Measuring the rotation period distribution of field M-dwarfs with Kepler
Amy McQuillan, Suzanne Aigrain, Tsevi Mazeh

TL;DR
This study analyzes 10 months of Kepler data to measure rotation periods of field M-dwarfs, revealing a bimodal distribution and insights into stellar rotation and formation history.
Contribution
Introduces a robust autocorrelation method for measuring stellar rotation periods and provides the largest dataset of M-dwarf rotation periods to date.
Findings
Rotation periods range from 0.37 to 69.7 days.
The distribution is bimodal with peaks at ~19 and ~33 days.

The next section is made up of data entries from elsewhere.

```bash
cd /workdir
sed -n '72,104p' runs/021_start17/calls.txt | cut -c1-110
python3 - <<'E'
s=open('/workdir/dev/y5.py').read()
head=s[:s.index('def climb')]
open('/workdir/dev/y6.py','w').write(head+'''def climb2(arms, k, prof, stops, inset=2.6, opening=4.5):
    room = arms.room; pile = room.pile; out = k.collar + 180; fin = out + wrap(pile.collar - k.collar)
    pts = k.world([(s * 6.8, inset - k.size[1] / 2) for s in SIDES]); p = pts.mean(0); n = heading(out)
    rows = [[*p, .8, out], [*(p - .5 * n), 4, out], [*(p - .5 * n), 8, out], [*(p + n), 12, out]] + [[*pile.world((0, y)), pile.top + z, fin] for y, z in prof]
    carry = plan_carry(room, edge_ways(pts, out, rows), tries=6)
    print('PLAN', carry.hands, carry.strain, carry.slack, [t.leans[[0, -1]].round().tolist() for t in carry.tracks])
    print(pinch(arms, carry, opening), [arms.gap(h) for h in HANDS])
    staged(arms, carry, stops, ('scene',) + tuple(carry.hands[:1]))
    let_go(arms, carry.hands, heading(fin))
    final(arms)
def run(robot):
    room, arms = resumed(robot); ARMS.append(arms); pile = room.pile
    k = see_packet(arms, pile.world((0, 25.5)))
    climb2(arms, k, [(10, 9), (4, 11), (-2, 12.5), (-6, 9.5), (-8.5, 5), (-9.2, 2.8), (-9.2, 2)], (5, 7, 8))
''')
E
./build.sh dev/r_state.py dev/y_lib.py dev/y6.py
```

No evidence of a transition at the fully convective boundary.
Abstract
We have analysed 10 months of public data from the Kepler space mission to measure rotation periods of main-sequence stars with masses between 0.3 and 0.55 M_sun. To derive the rotational period we introduce the autocorrelation function and show that it is robust against phase and amplitude modulation and residual instrumental systematics. Of the 2483 stars examined, we detected rotation periods in 1570 (63.2%), representing an increase of a factor ~ 30 in the number of rotation period determination for field M-dwarfs. The periods range from 0.37-69.7 days, with amplitudes ranging from 1.0-140.8 mmags. The rotation period distribution is clearly bimodal, with peaks at ~ 19 and ~ 33 days, hinting at two distinct waves of star formation, a hypothesis that is supported by the fact that slower rotators tend to have larger proper motions. The two peaks of the rotation period distribution…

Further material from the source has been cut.